L’appréciation de l’utilité publique d’un projet se fait au cas par cas et repose sur trois critères principaux :
l’opportunité du projet
la nécessité de l’expropriation
le bilan coût / avantages
La procédure de DUP doit donc permettre un arbitrage entre une multitude d’intérêts souvent divergents. La notion d’utilité publique est étendue à des opérations de construction de logements, de développement de la culture, du sport ou encore du tourisme.

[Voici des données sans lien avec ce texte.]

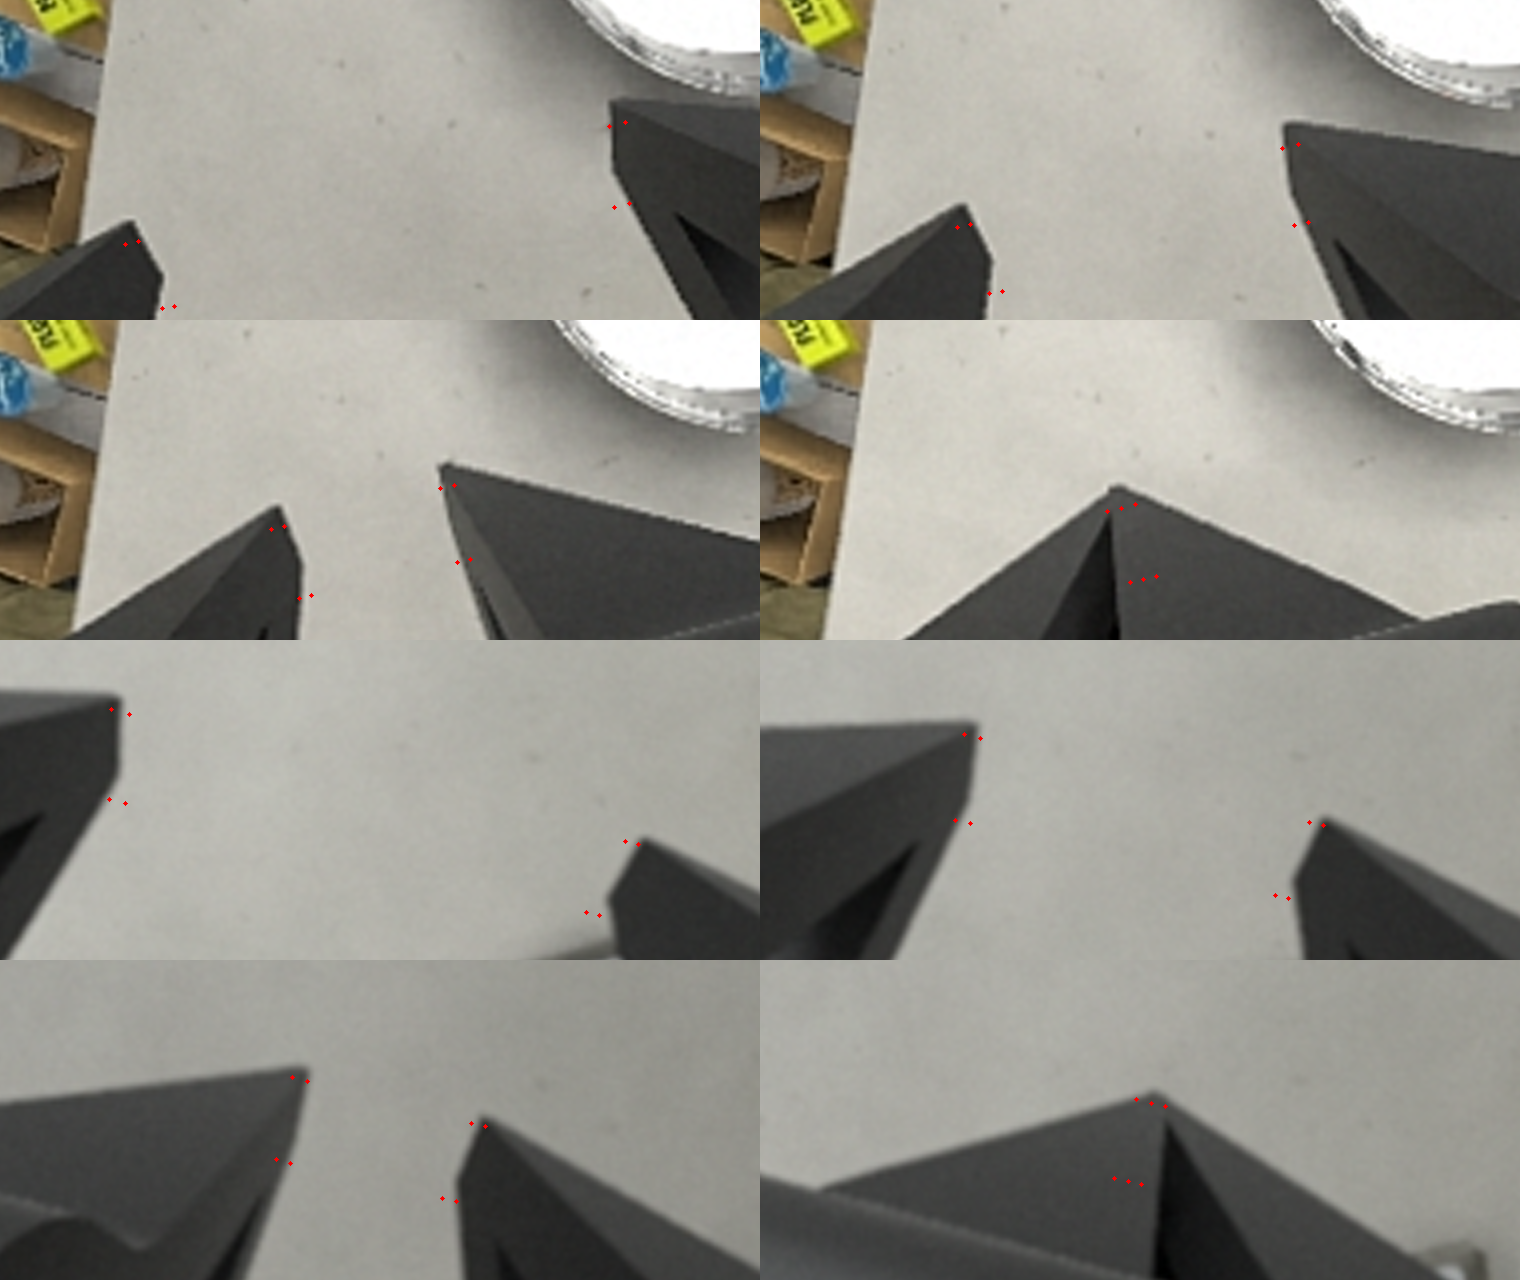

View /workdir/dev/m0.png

Il est donc proposé au Conseil Communautaire d’émettre un avis sur le lancement par la communauté d’agglomération de Marne et Gondoire d’une procédure de Déclaration d’Utilité Publique (DUP) sur la totalité du périmètre de la ZAC Cœur de Village soit les parcelles cadastrées AB 80, AB 82, AB 83, AB 474, AB 78, AB 91, AB 92,AB 545p, AB 87p et AB 597, permettant, in fine, de garantir la maîtrise foncière des terrains d’assiette de l’opération « Cœur du Village » sans pour autant mettre fin aux négociations par voie amiable.
Par délibération en date du 18 mai 2017, le conseil municipal de Collégien a émis un avis favorable à
la mise en œuvre de la procédure de Déclaration d’Utilité Publique.
Vu le Code Général des Collectivités Territoriales,
Vu l’avis préalable favorable unanime du bureau communautaire lors de sa séance du 22 mai
2017,
APRES en avoir délibéré, le Conseil Communautaire, à l’unanimité : AUTORISE le Président à engager et mener une procédure d’expropriation en vue de permettre la réalisation de la ZAC « Cœur de Village » sur la commune de Collégien.
AUTORISE le Président à saisir le Préfet d’une demande de Déclaration d’Utilité Publique de la ZAC « Cœur de Village » sur la commune de Collégien.
AUTORISE le Président à solliciter l’organisation conjointe, par le Préfet, de l’enquête préalable à la Déclaration d’Utilité Publique et de l’enquête parcellaire.
AUTORISE le Président à signer l’ensemble des documents nécessaires à la mise en œuvre de cette procédure.
Questions diverses :
Suite à une demande de madame QUENEY, un point de présentation d’avancement des projets et objectifs du CISPD sera fait au prochain bureau par son Président (M. NION) avant une petite synthèse au conseil du 3 juillet 2017.
L’ordre du jour étant clos, la séance est levée à 21h30.